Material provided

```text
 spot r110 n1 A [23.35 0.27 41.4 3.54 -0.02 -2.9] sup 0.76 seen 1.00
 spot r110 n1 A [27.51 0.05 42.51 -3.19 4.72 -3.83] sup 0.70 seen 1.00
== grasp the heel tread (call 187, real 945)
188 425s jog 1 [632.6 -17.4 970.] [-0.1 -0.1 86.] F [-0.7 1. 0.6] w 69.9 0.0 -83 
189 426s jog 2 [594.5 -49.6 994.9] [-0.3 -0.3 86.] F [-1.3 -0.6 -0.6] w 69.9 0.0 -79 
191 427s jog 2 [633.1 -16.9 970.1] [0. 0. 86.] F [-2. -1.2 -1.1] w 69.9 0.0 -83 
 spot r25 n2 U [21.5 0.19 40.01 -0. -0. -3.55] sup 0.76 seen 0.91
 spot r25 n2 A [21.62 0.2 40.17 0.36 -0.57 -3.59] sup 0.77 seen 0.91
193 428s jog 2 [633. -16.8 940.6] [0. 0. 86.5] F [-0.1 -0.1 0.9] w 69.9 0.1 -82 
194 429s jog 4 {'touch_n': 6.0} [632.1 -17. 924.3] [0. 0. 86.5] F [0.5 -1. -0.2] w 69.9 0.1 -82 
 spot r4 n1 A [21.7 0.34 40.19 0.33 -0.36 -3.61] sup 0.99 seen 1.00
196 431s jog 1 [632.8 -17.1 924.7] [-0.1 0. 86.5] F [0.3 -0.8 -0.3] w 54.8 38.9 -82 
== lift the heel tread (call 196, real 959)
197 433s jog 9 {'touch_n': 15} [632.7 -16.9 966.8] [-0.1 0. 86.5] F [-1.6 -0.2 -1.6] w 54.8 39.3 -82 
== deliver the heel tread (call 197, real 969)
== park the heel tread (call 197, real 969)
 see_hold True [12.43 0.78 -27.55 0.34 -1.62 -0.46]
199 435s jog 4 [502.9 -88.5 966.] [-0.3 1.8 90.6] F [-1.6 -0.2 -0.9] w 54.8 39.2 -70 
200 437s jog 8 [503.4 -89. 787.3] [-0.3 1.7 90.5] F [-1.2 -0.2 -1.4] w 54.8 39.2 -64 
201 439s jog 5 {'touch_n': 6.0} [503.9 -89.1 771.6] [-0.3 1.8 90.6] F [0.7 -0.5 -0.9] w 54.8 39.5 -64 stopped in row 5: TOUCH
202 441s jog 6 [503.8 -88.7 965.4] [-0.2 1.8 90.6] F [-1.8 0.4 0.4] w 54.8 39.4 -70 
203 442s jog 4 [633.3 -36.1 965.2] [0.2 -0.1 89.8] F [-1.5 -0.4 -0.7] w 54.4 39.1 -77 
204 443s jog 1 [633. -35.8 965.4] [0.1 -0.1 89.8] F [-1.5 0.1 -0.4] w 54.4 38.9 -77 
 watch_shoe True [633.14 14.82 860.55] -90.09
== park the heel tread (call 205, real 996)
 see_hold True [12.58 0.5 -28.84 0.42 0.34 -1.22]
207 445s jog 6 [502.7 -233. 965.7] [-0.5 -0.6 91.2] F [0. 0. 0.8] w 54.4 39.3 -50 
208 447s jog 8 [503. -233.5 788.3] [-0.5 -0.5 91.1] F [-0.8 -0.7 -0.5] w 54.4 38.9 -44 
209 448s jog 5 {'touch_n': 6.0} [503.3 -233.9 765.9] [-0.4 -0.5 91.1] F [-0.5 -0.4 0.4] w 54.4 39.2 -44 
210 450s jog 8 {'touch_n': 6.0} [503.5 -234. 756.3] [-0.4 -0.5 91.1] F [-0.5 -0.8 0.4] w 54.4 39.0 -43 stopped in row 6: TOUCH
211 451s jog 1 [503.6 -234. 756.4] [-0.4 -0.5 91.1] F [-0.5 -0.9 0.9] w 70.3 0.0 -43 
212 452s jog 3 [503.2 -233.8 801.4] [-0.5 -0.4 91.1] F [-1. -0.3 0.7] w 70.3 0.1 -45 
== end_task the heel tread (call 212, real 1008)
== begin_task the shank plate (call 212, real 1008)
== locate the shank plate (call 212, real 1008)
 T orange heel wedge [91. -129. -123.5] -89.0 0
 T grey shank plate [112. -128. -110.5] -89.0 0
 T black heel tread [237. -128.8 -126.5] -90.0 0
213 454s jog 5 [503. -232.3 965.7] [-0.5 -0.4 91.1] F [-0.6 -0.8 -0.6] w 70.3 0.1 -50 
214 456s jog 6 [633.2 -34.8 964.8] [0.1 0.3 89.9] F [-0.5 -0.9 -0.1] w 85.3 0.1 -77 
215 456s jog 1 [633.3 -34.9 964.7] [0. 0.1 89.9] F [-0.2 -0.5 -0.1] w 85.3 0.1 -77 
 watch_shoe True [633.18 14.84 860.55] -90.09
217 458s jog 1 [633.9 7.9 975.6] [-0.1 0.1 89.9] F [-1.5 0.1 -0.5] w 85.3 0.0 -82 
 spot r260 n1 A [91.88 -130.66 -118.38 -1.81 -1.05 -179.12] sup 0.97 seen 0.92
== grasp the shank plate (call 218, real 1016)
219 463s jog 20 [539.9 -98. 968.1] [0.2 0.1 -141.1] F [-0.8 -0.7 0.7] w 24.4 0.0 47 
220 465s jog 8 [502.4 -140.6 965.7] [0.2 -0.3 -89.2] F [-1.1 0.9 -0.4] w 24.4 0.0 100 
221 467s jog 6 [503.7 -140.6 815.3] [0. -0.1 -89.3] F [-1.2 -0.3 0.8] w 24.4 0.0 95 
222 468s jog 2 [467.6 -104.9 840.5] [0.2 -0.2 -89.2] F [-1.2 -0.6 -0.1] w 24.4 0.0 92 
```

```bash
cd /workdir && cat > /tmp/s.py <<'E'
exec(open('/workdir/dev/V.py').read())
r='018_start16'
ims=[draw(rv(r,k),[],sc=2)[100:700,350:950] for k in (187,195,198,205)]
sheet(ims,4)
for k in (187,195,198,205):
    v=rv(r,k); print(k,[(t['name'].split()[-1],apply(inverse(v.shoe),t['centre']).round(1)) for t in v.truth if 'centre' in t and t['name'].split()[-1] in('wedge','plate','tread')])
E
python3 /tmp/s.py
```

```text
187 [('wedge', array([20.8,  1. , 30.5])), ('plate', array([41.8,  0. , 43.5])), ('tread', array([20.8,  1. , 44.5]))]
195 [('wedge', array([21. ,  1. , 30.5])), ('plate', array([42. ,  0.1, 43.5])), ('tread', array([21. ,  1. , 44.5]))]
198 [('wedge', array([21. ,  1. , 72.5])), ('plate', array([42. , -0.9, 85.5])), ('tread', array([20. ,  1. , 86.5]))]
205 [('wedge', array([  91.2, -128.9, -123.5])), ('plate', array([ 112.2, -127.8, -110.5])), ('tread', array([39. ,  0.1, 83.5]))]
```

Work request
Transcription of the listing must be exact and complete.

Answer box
```text
 spot r110 n1 A [23.35 0.27 41.4 3.54 -0.02 -2.9] sup 0.76 seen 1.00
 spot r110 n1 A [27.51 0.05 42.51 -3.19 4.72 -3.83] sup 0.70 seen 1.00
== grasp the heel tread (call 187, real 945)
188 425s jog 1 [632.6 -17.4 970.] [-0.1 -0.1 86.] F [-0.7 1. 0.6] w 69.9 0.0 -83 
189 426s jog 2 [594.5 -49.6 994.9] [-0.3 -0.3 86.] F [-1.3 -0.6 -0.6] w 69.9 0.0 -79 
191 427s jog 2 [633.1 -16.9 970.1] [0. 0. 86.] F [-2. -1.2 -1.1] w 69.9 0.0 -83 
 spot r25 n2 U [21.5 0.19 40.01 -0. -0. -3.55] sup 0.76 seen 0.91
 spot r25 n2 A [21.62 0.2 40.17 0.36 -0.57 -3.59] sup 0.77 seen 0.91
193 428s jog 2 [633. -16.8 940.6] [0. 0. 86.5] F [-0.1 -0.1 0.9] w 69.9 0.1 -82 
194 429s jog 4 {'touch_n': 6.0} [632.1 -17. 924.3] [0. 0. 86.5] F [0.5 -1. -0.2] w 69.9 0.1 -82 
 spot r4 n1 A [21.7 0.34 40.19 0.33 -0.36 -3.61] sup 0.99 seen 1.00
196 431s jog 1 [632.8 -17.1 924.7] [-0.1 0. 86.5] F [0.3 -0.8 -0.3] w 54.8 38.9 -82 
== lift the heel tread (call 196, real 959)
197 433s jog 9 {'touch_n': 15} [632.7 -16.9 966.8] [-0.1 0. 86.5] F [-1.6 -0.2 -1.6] w 54.8 39.3 -82 
== deliver the heel tread (call 197, real 969)
== park the heel tread (call 197, real 969)
 see_hold True [12.43 0.78 -27.55 0.34 -1.62 -0.46]
199 435s jog 4 [502.9 -88.5 966.] [-0.3 1.8 90.6] F [-1.6 -0.2 -0.9] w 54.8 39.2 -70 
200 437s jog 8 [503.4 -89. 787.3] [-0.3 1.7 90.5] F [-1.2 -0.2 -1.4] w 54.8 39.2 -64 
201 439s jog 5 {'touch_n': 6.0} [503.9 -89.1 771.6] [-0.3 1.8 90.6] F [0.7 -0.5 -0.9] w 54.8 39.5 -64 stopped in row 5: TOUCH
202 441s jog 6 [503.8 -88.7 965.4] [-0.2 1.8 90.6] F [-1.8 0.4 0.4] w 54.8 39.4 -70 
203 442s jog 4 [633.3 -36.1 965.2] [0.2 -0.1 89.8] F [-1.5 -0.4 -0.7] w 54.4 39.1 -77 
204 443s jog 1 [633. -35.8 965.4] [0.1 -0.1 89.8] F [-1.5 0.1 -0.4] w 54.4 38.9 -77 
 watch_shoe True [633.14 14.82 860.55] -90.09
== park the heel tread (call 205, real 996)
 see_hold True [12.58 0.5 -28.84 0.42 0.34 -1.22]
207 445s jog 6 [502.7 -233. 965.7] [-0.5 -0.6 91.2] F [0. 0. 0.8] w 54.4 39.3 -50 
208 447s jog 8 [503. -233.5 788.3] [-0.5 -0.5 91.1] F [-0.8 -0.7 -0.5] w 54.4 38.9 -44 
209 448s jog 5 {'touch_n': 6.0} [503.3 -233.9 765.9] [-0.4 -0.5 91.1] F [-0.5 -0.4 0.4] w 54.4 39.2 -44 
210 450s jog 8 {'touch_n': 6.0} [503.5 -234. 756.3] [-0.4 -0.5 91.1] F [-0.5 -0.8 0.4] w 54.4 39.0 -43 stopped in row 6: TOUCH
211 451s jog 1 [503.6 -234. 756.4] [-0.4 -0.5 91.1] F [-0.5 -0.9 0.9] w 70.3 0.0 -43 
212 452s jog 3 [503.2 -233.8 801.4] [-0.5 -0.4 91.1] F [-1. -0.3 0.7] w 70.3 0.1 -45 
== end_task the heel tread (call 212, real 1008)
== begin_task the shank plate (call 212, real 1008)
== locate the shank plate (call 212, real 1008)
 T orange heel wedge [91. -129. -123.5] -89.0 0
 T grey shank plate [112. -128. -110.5] -89.0 0
 T black heel tread [237. -128.8 -126.5] -90.0 0
213 454s jog 5 [503. -232.3 965.7] [-0.5 -0.4 91.1] F [-0.6 -0.8 -0.6] w 70.3 0.1 -50 
214 456s jog 6 [633.2 -34.8 964.8] [0.1 0.3 89.9] F [-0.5 -0.9 -0.1] w 85.3 0.1 -77 
215 456s jog 1 [633.3 -34.9 964.7] [0. 0.1 89.9] F [-0.2 -0.5 -0.1] w 85.3 0.1 -77 
 watch_shoe True [633.18 14.84 860.55] -90.09
217 458s jog 1 [633.9 7.9 975.6] [-0.1 0.1 89.9] F [-1.5 0.1 -0.5] w 85.3 0.0 -82 
 spot r260 n1 A [91.88 -130.66 -118.38 -1.81 -1.05 -179.12] sup 0.97 seen 0.92
== grasp the shank plate (call 218, real 1016)
219 463s jog 20 [539.9 -98. 968.1] [0.2 0.1 -141.1] F [-0.8 -0.7 0.7] w 24.4 0.0 47 
220 465s jog 8 [502.4 -140.6 965.7] [0.2 -0.3 -89.2] F [-1.1 0.9 -0.4] w 24.4 0.0 100 
221 467s jog 6 [503.7 -140.6 815.3] [0. -0.1 -89.3] F [-1.2 -0.3 0.8] w 24.4 0.0 95 
222 468s jog 2 [467.6 -104.9 840.5] [0.2 -0.2 -89.2] F [-1.2 -0.6 -0.1] w 24.4 0.0 92 
```

```bash
cd /workdir && cat > /tmp/s.py <<'E'
exec(open('/workdir/dev/V.py').read())
r='018_start16'
ims=[draw(rv(r,k),[],sc=2)[100:700,350:950] for k in (187,195,198,205)]
sheet(ims,4)
for k in (187,195,198,205):
    v=rv(r,k); print(k,[(t['name'].split()[-1],apply(inverse(v.shoe),t['centre']).round(1)) for t in v.truth if 'centre' in t and t['name'].split()[-1] in('wedge','plate','tread')])
E
python3 /tmp/s.py
```

```text
187 [('wedge', array([20.8,  1. , 30.5])), ('plate', array([41.8,  0. , 43.5])), ('tread', array([20.8,  1. , 44.5]))]
195 [('wedge', array([21. ,  1. , 30.5])), ('plate', array([42. ,  0.1, 43.5])), ('tread', array([21. ,  1. , 44.5]))]
198 [('wedge', array([21. ,  1. , 72.5])), ('plate', array([42. , -0.9, 85.5])), ('tread', array([20. ,  1. , 86.5]))]
205 [('wedge', array([  91.2, -128.9, -123.5])), ('plate', array([ 112.2, -127.8, -110.5])), ('tread', array([39. ,  0.1, 83.5]))]
```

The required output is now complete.